Mud Pit 101: Welcome to the Spring Semester

I realize I have not updated this in awhile. I also realize that I have yet to finish my report on the Holy Land Experience nor have I reported on my first semester at LTSP or the start of my second. With a brand new schedule, five new classes, and a new travel schedule between NYC and Philadelphia, I have yet to figure out a study/work/church/family schedule that works for me yet. And I’m already behind in my reading (but just so). I will write more later but I would just like to say that I am enjoying the fact that the snow piles are finally melting and mud pits are filling the seminary campus. It almost feels as if spring is actually coming soon.

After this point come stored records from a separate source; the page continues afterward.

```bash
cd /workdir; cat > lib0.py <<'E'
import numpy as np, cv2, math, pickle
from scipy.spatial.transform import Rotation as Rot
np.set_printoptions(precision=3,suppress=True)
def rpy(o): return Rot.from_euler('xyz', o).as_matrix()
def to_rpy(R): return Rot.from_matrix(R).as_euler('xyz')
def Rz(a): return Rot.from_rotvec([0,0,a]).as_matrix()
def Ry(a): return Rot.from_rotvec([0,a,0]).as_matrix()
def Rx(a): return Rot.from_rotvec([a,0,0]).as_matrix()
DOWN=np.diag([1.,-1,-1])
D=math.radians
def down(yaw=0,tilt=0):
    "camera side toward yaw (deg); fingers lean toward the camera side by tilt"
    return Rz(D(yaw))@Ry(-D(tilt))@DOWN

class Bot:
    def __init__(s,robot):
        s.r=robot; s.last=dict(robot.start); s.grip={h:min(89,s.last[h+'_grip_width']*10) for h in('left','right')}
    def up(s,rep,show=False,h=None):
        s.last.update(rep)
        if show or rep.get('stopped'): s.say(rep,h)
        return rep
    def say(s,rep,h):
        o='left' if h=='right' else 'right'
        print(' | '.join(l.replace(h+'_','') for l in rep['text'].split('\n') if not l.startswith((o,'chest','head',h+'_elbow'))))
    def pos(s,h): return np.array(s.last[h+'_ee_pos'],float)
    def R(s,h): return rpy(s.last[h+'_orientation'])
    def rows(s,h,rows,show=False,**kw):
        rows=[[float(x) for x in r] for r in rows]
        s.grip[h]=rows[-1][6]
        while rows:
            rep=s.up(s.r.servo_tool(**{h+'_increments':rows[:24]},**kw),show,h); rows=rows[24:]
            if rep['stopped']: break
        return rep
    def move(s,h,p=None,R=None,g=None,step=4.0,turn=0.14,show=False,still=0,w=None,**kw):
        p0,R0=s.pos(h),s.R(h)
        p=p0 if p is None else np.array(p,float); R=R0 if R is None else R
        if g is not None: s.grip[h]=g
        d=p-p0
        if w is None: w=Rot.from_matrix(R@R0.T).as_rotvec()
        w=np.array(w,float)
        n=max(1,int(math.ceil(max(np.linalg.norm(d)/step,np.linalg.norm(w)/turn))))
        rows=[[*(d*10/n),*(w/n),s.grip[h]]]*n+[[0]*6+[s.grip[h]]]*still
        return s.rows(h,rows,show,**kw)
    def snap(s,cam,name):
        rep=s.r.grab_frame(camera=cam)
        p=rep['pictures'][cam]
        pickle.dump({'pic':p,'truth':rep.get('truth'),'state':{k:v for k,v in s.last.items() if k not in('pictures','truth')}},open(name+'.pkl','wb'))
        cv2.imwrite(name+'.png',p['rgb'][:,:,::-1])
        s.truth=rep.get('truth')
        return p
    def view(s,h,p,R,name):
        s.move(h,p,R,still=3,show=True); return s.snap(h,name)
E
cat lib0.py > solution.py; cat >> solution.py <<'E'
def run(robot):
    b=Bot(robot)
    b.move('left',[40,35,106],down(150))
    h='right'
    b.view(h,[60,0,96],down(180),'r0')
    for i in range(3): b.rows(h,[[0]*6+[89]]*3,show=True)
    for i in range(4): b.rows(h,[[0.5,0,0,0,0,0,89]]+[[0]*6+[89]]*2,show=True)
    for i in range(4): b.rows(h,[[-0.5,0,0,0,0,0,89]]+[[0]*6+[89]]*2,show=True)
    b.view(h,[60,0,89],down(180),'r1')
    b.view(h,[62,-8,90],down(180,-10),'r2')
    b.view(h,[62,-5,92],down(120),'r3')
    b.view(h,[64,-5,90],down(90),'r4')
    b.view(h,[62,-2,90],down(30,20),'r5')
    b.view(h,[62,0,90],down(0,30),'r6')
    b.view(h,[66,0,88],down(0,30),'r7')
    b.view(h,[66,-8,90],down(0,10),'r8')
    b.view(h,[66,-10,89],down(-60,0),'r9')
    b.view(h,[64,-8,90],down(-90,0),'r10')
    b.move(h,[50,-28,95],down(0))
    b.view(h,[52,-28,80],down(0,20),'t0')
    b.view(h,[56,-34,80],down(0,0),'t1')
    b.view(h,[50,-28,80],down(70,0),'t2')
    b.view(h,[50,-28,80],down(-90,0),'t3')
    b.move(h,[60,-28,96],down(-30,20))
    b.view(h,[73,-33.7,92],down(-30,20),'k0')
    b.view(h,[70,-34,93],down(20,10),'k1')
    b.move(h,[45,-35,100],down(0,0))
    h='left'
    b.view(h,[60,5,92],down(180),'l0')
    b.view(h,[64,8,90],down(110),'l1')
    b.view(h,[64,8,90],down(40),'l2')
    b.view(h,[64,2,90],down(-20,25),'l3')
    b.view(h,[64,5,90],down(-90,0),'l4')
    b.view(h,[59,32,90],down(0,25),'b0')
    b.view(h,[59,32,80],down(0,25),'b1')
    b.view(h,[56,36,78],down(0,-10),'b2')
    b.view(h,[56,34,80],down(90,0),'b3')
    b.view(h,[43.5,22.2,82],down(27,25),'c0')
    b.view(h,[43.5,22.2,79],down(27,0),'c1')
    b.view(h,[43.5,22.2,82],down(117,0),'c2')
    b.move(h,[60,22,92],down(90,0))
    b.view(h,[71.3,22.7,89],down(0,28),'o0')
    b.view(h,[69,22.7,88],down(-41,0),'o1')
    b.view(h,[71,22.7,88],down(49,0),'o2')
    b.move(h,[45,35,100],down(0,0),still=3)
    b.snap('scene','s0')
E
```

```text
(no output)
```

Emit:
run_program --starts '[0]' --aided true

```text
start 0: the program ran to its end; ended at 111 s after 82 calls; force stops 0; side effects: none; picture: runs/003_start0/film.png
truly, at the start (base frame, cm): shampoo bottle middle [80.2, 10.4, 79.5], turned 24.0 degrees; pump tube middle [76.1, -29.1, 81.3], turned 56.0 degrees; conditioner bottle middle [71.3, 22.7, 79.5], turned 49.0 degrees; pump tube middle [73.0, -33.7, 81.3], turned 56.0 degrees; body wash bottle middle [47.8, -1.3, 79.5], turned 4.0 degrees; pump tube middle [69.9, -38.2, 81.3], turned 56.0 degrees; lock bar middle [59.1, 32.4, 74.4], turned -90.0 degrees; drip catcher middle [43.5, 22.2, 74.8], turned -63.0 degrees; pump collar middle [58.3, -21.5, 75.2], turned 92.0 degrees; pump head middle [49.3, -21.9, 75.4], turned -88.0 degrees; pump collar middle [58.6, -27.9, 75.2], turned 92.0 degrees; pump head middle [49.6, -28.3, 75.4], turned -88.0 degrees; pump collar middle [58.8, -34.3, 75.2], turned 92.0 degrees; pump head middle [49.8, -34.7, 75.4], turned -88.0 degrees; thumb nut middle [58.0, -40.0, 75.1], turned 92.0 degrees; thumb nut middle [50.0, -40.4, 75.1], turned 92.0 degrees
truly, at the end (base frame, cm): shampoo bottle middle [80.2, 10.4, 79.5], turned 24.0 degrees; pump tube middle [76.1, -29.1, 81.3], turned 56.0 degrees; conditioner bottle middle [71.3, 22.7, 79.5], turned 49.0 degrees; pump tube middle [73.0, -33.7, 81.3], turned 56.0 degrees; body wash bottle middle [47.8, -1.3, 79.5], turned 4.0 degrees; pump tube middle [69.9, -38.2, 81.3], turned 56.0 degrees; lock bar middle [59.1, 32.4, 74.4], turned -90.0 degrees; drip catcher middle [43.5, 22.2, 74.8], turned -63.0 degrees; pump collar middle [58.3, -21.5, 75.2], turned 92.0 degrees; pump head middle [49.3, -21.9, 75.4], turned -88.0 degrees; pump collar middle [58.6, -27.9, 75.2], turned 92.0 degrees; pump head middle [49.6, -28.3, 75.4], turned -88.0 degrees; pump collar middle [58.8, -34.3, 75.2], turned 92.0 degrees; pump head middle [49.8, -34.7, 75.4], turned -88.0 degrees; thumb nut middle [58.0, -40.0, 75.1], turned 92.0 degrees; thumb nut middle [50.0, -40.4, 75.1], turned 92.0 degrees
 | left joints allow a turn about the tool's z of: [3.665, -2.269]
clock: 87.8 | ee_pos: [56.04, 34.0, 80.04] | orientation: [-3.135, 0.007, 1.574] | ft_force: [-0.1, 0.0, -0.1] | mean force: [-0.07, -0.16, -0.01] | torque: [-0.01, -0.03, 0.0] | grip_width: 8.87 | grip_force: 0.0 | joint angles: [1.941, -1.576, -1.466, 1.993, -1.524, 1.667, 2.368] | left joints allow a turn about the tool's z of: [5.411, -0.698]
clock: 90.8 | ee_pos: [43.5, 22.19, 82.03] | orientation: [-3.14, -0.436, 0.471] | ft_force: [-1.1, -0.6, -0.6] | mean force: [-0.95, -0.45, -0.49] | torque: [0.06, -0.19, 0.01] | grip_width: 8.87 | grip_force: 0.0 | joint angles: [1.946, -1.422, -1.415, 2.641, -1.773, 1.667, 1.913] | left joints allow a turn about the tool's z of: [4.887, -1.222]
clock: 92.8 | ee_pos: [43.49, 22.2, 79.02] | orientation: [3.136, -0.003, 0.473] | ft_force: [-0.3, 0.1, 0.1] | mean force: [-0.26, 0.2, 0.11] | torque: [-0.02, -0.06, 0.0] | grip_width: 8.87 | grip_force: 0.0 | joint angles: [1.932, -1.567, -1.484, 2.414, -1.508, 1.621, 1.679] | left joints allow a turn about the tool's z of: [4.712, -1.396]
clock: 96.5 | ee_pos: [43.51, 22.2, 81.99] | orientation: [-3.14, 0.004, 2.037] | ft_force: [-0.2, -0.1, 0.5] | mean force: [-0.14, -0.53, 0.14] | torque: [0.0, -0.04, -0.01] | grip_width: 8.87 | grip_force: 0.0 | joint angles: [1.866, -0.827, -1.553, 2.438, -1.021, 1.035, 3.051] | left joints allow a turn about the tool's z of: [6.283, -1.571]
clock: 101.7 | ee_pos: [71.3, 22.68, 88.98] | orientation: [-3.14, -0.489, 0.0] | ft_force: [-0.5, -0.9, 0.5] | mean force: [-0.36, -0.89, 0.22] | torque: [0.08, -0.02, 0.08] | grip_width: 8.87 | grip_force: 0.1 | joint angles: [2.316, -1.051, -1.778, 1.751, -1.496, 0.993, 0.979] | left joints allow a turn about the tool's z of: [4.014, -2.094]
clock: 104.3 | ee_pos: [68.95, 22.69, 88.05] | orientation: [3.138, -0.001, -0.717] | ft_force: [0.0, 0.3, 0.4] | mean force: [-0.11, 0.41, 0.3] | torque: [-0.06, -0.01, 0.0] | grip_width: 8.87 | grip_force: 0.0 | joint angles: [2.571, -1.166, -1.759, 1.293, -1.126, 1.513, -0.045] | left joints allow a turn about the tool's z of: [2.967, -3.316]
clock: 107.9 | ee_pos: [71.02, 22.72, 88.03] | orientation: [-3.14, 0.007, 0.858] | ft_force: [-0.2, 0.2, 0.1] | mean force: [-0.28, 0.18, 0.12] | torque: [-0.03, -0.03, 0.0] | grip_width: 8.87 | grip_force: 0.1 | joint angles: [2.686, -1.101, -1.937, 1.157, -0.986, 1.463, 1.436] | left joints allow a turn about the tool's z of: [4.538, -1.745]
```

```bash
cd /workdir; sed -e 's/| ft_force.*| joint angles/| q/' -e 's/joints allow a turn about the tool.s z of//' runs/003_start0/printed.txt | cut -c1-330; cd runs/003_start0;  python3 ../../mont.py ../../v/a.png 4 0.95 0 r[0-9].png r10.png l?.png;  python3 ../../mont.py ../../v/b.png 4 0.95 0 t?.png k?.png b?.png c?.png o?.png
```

My first impression, however, of this new semester is that it will be harder than my last. I am in class quite a bit more, my responsibilities at my Field Experience site has increased, and the classes are quite a bit more challenging because we are covering areas of study that I am just not well grounded in. And I think one of the most obvious signs of this, in terms of language, is how often the phrase “in confirmation class, you did ” is used in sermons and in lectures. My first thought is always, always, “I never went to confirmation.” It’s a fun phrase that is used, usually, to ground the community in a common experience but it can also be a tad alienating. It highlights a common experience that I do not have. That is not necessarily a bad thing but it’s a reminder that I’m not just learning the language of scriptures, the language of theology, the language of pastoral care, but also the language of the “ideal” common Lutheran experience. And it’s an interesting experience especially when thought of in regard to doing ministry to people without that same faith language. It’s quite easy to get stuck in that language unconsciously. And I think I fall into that trap more than I should.